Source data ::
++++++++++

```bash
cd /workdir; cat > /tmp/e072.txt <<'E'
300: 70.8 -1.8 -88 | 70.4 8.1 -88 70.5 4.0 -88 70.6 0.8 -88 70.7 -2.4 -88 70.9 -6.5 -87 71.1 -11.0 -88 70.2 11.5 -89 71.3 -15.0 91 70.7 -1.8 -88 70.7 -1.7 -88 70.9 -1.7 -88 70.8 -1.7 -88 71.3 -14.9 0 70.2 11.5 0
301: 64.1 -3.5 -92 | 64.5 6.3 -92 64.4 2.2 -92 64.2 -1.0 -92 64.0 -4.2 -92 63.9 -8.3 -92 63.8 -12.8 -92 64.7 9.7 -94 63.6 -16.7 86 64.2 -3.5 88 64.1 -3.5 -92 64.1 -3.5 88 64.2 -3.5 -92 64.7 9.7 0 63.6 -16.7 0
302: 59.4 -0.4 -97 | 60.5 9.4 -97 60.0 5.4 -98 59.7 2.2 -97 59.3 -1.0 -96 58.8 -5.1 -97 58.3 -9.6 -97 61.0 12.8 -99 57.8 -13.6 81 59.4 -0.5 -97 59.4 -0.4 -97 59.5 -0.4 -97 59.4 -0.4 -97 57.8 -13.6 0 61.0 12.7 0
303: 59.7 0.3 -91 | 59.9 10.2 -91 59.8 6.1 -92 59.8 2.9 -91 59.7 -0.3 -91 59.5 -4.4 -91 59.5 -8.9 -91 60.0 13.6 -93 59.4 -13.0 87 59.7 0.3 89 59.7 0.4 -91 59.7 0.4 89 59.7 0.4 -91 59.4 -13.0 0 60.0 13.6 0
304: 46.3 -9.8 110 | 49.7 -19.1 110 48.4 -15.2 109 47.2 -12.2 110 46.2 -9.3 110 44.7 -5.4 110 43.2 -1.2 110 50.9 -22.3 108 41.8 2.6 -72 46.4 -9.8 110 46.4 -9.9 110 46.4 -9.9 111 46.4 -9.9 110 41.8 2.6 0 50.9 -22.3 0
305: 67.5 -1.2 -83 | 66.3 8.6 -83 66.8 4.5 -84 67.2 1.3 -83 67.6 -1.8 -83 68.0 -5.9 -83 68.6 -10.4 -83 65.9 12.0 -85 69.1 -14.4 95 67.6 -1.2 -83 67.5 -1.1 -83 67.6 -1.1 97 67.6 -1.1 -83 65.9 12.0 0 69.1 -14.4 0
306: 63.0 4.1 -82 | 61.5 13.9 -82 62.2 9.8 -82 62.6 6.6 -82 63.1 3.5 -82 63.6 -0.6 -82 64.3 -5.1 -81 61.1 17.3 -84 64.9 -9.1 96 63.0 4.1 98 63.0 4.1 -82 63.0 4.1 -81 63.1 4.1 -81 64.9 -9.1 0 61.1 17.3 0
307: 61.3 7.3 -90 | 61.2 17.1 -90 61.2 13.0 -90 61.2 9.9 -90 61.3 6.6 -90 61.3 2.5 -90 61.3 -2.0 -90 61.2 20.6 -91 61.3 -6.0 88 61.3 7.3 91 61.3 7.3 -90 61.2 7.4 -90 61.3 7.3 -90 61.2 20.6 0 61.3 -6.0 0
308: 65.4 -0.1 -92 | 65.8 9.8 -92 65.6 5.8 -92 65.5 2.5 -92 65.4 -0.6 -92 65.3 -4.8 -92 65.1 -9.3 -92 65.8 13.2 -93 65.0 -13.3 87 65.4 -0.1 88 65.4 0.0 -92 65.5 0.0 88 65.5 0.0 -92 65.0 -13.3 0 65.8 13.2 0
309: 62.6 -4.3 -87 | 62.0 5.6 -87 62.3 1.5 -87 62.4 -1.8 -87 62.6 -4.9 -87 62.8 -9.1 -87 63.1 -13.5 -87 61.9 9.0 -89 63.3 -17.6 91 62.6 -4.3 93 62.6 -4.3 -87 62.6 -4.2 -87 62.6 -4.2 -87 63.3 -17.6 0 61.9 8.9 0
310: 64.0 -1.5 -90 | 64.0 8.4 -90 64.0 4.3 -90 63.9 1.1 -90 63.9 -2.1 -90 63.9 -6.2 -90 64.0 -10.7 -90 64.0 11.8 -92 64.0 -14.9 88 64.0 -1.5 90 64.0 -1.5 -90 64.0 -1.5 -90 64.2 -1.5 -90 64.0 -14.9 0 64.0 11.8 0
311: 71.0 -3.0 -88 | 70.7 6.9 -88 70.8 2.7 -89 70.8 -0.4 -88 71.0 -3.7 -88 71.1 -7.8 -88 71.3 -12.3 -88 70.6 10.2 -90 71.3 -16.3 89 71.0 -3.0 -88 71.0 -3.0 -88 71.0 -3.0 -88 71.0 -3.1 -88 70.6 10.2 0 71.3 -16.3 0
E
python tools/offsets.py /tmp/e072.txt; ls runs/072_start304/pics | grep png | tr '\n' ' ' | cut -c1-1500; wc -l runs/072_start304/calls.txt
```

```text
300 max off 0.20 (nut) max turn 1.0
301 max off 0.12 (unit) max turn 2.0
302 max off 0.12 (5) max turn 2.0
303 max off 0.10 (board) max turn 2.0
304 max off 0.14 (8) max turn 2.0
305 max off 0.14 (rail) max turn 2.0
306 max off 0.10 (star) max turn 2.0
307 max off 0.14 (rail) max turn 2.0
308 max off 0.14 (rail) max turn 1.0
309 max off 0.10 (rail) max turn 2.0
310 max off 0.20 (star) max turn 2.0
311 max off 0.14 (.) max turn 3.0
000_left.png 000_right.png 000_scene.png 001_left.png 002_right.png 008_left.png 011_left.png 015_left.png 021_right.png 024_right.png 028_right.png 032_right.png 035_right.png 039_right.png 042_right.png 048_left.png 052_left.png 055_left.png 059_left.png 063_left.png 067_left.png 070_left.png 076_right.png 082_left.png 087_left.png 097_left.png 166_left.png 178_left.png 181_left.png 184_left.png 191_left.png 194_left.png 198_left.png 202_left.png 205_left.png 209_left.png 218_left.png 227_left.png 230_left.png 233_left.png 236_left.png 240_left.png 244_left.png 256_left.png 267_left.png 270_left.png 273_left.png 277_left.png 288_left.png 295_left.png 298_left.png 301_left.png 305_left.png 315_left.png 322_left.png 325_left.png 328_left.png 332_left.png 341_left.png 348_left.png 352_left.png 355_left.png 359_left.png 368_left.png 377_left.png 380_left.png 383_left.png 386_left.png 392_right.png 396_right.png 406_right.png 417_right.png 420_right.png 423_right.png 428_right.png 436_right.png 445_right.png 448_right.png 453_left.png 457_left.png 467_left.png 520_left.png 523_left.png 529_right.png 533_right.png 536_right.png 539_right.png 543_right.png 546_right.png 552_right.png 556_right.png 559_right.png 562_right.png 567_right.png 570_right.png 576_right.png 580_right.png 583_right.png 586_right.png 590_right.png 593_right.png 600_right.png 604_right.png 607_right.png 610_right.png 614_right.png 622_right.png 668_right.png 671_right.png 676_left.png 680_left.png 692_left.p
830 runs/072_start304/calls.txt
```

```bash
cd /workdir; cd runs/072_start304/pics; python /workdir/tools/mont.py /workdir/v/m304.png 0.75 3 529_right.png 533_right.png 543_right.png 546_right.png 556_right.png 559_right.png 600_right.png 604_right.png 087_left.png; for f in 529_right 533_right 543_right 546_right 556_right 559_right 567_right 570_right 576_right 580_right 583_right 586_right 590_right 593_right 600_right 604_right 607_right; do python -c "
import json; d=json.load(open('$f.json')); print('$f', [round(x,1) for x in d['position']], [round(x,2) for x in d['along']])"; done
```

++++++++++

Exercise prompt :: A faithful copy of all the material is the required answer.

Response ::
```bash
cd /workdir; cat > /tmp/e072.txt <<'E'
300: 70.8 -1.8 -88 | 70.4 8.1 -88 70.5 4.0 -88 70.6 0.8 -88 70.7 -2.4 -88 70.9 -6.5 -87 71.1 -11.0 -88 70.2 11.5 -89 71.3 -15.0 91 70.7 -1.8 -88 70.7 -1.7 -88 70.9 -1.7 -88 70.8 -1.7 -88 71.3 -14.9 0 70.2 11.5 0
301: 64.1 -3.5 -92 | 64.5 6.3 -92 64.4 2.2 -92 64.2 -1.0 -92 64.0 -4.2 -92 63.9 -8.3 -92 63.8 -12.8 -92 64.7 9.7 -94 63.6 -16.7 86 64.2 -3.5 88 64.1 -3.5 -92 64.1 -3.5 88 64.2 -3.5 -92 64.7 9.7 0 63.6 -16.7 0
302: 59.4 -0.4 -97 | 60.5 9.4 -97 60.0 5.4 -98 59.7 2.2 -97 59.3 -1.0 -96 58.8 -5.1 -97 58.3 -9.6 -97 61.0 12.8 -99 57.8 -13.6 81 59.4 -0.5 -97 59.4 -0.4 -97 59.5 -0.4 -97 59.4 -0.4 -97 57.8 -13.6 0 61.0 12.7 0
303: 59.7 0.3 -91 | 59.9 10.2 -91 59.8 6.1 -92 59.8 2.9 -91 59.7 -0.3 -91 59.5 -4.4 -91 59.5 -8.9 -91 60.0 13.6 -93 59.4 -13.0 87 59.7 0.3 89 59.7 0.4 -91 59.7 0.4 89 59.7 0.4 -91 59.4 -13.0 0 60.0 13.6 0
304: 46.3 -9.8 110 | 49.7 -19.1 110 48.4 -15.2 109 47.2 -12.2 110 46.2 -9.3 110 44.7 -5.4 110 43.2 -1.2 110 50.9 -22.3 108 41.8 2.6 -72 46.4 -9.8 110 46.4 -9.9 110 46.4 -9.9 111 46.4 -9.9 110 41.8 2.6 0 50.9 -22.3 0
305: 67.5 -1.2 -83 | 66.3 8.6 -83 66.8 4.5 -84 67.2 1.3 -83 67.6 -1.8 -83 68.0 -5.9 -83 68.6 -10.4 -83 65.9 12.0 -85 69.1 -14.4 95 67.6 -1.2 -83 67.5 -1.1 -83 67.6 -1.1 97 67.6 -1.1 -83 65.9 12.0 0 69.1 -14.4 0
306: 63.0 4.1 -82 | 61.5 13.9 -82 62.2 9.8 -82 62.6 6.6 -82 63.1 3.5 -82 63.6 -0.6 -82 64.3 -5.1 -81 61.1 17.3 -84 64.9 -9.1 96 63.0 4.1 98 63.0 4.1 -82 63.0 4.1 -81 63.1 4.1 -81 64.9 -9.1 0 61.1 17.3 0
307: 61.3 7.3 -90 | 61.2 17.1 -90 61.2 13.0 -90 61.2 9.9 -90 61.3 6.6 -90 61.3 2.5 -90 61.3 -2.0 -90 61.2 20.6 -91 61.3 -6.0 88 61.3 7.3 91 61.3 7.3 -90 61.2 7.4 -90 61.3 7.3 -90 61.2 20.6 0 61.3 -6.0 0
308: 65.4 -0.1 -92 | 65.8 9.8 -92 65.6 5.8 -92 65.5 2.5 -92 65.4 -0.6 -92 65.3 -4.8 -92 65.1 -9.3 -92 65.8 13.2 -93 65.0 -13.3 87 65.4 -0.1 88 65.4 0.0 -92 65.5 0.0 88 65.5 0.0 -92 65.0 -13.3 0 65.8 13.2 0
309: 62.6 -4.3 -87 | 62.0 5.6 -87 62.3 1.5 -87 62.4 -1.8 -87 62.6 -4.9 -87 62.8 -9.1 -87 63.1 -13.5 -87 61.9 9.0 -89 63.3 -17.6 91 62.6 -4.3 93 62.6 -4.3 -87 62.6 -4.2 -87 62.6 -4.2 -87 63.3 -17.6 0 61.9 8.9 0
310: 64.0 -1.5 -90 | 64.0 8.4 -90 64.0 4.3 -90 63.9 1.1 -90 63.9 -2.1 -90 63.9 -6.2 -90 64.0 -10.7 -90 64.0 11.8 -92 64.0 -14.9 88 64.0 -1.5 90 64.0 -1.5 -90 64.0 -1.5 -90 64.2 -1.5 -90 64.0 -14.9 0 64.0 11.8 0
311: 71.0 -3.0 -88 | 70.7 6.9 -88 70.8 2.7 -89 70.8 -0.4 -88 71.0 -3.7 -88 71.1 -7.8 -88 71.3 -12.3 -88 70.6 10.2 -90 71.3 -16.3 89 71.0 -3.0 -88 71.0 -3.0 -88 71.0 -3.0 -88 71.0 -3.1 -88 70.6 10.2 0 71.3 -16.3 0
E
python tools/offsets.py /tmp/e072.txt; ls runs/072_start304/pics | grep png | tr '\n' ' ' | cut -c1-1500; wc -l runs/072_start304/calls.txt
```

```text
300 max off 0.20 (nut) max turn 1.0
301 max off 0.12 (unit) max turn 2.0
302 max off 0.12 (5) max turn 2.0
303 max off 0.10 (board) max turn 2.0
304 max off 0.14 (8) max turn 2.0
305 max off 0.14 (rail) max turn 2.0
306 max off 0.10 (star) max turn 2.0
307 max off 0.14 (rail) max turn 2.0
308 max off 0.14 (rail) max turn 1.0
309 max off 0.10 (rail) max turn 2.0
310 max off 0.20 (star) max turn 2.0
311 max off 0.14 (.) max turn 3.0
000_left.png 000_right.png 000_scene.png 001_left.png 002_right.png 008_left.png 011_left.png 015_left.png 021_right.png 024_right.png 028_right.png 032_right.png 035_right.png 039_right.png 042_right.png 048_left.png 052_left.png 055_left.png 059_left.png 063_left.png 067_left.png 070_left.png 076_right.png 082_left.png 087_left.png 097_left.png 166_left.png 178_left.png 181_left.png 184_left.png 191_left.png 194_left.png 198_left.png 202_left.png 205_left.png 209_left.png 218_left.png 227_left.png 230_left.png 233_left.png 236_left.png 240_left.png 244_left.png 256_left.png 267_left.png 270_left.png 273_left.png 277_left.png 288_left.png 295_left.png 298_left.png 301_left.png 305_left.png 315_left.png 322_left.png 325_left.png 328_left.png 332_left.png 341_left.png 348_left.png 352_left.png 355_left.png 359_left.png 368_left.png 377_left.png 380_left.png 383_left.png 386_left.png 392_right.png 396_right.png 406_right.png 417_right.png 420_right.png 423_right.png 428_right.png 436_right.png 445_right.png 448_right.png 453_left.png 457_left.png 467_left.png 520_left.png 523_left.png 529_right.png 533_right.png 536_right.png 539_right.png 543_right.png 546_right.png 552_right.png 556_right.png 559_right.png 562_right.png 567_right.png 570_right.png 576_right.png 580_right.png 583_right.png 586_right.png 590_right.png 593_right.png 600_right.png 604_right.png 607_right.png 610_right.png 614_right.png 622_right.png 668_right.png 671_right.png 676_left.png 680_left.png 692_left.p
830 runs/072_start304/calls.txt
```

```bash
cd /workdir; cd runs/072_start304/pics; python /workdir/tools/mont.py /workdir/v/m304.png 0.75 3 529_right.png 533_right.png 543_right.png 546_right.png 556_right.png 559_right.png 600_right.png 604_right.png 087_left.png; for f in 529_right 533_right 543_right 546_right 556_right 559_right 567_right 570_right 576_right 580_right 583_right 586_right 590_right 593_right 600_right 604_right 607_right; do python -c "
import json; d=json.load(open('$f.json')); print('$f', [round(x,1) for x in d['position']], [round(x,2) for x in d['along']])"; done
```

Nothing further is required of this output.